Suerte revuelta, hervida, estrellada o a la cacerola
Rosa se fue al puerto a buscar pescados para el desayuno. Se acercó a uno de los pescadores que acababan de llegar a la orilla y le dijo que, por favor, le fiara dos bocachicos. El pescador se negó y reiteró que no podía fiarle, que necesitaba la plata en la mano. Él, como vivía en el mismo pueblo, sabía que Rosa criaba gallinas en su patio, entonces le sugirió que desayunara huevos. Rosa le contestó:
—No puedo. Los acabo de vender para comprarme un numerito de lotería.
El retorno del jornalero
El
jornalero no lleva reloj, eso sería recordar que el tiempo es traicionero. Lo
que no deja es el radio para saber si, por casualidad, alguien ha cantado las
vivencias que los años no han desclavado de su memoria.
El polvo, testimonio del trajín.

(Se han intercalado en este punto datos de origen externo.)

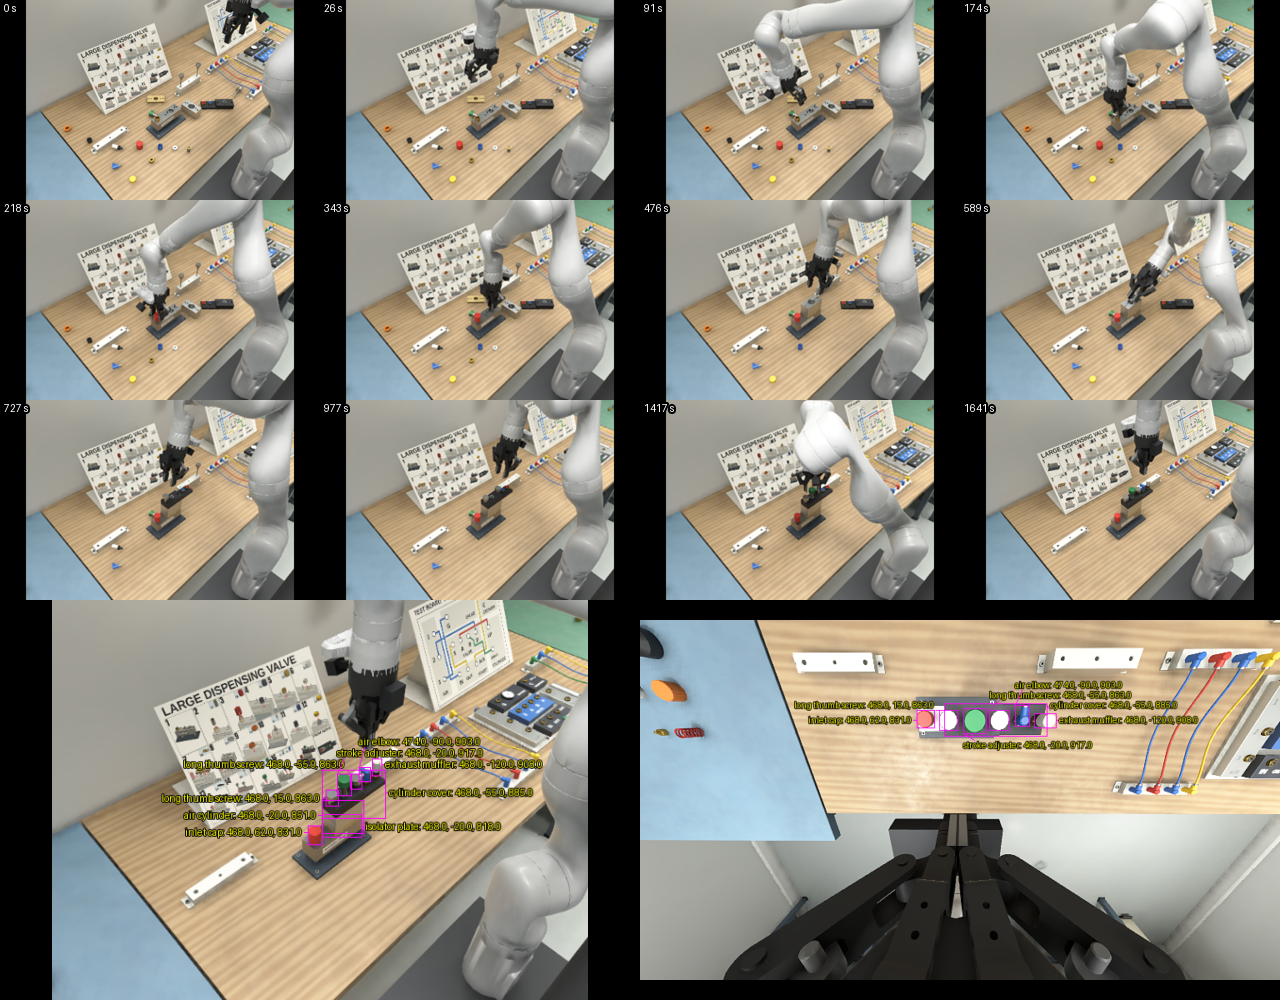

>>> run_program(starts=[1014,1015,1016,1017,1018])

El
sombrero es el techo confidencial de la retahíla de historias y recuerdos que
lleva en la cabeza el hombre.
Además de la hierba: la leña, la
leche, el sudor y el burro, el panorama y el agotamiento lo acompañan en medio de soles templados o de
cielos plomizos.
El jornalero sabe que en casa el
pecho descansa. Y cuando
al fin se acerca al pueblo es cuando menos quiere pensar en el mañana, porque
el hoy todavía pesa.
Los días en que no lleva el radio —porque está descompuesto— y no hay música, es el incesante anhelo de retornar a casa lo que canta. La melodía la hace el jornalero silbando.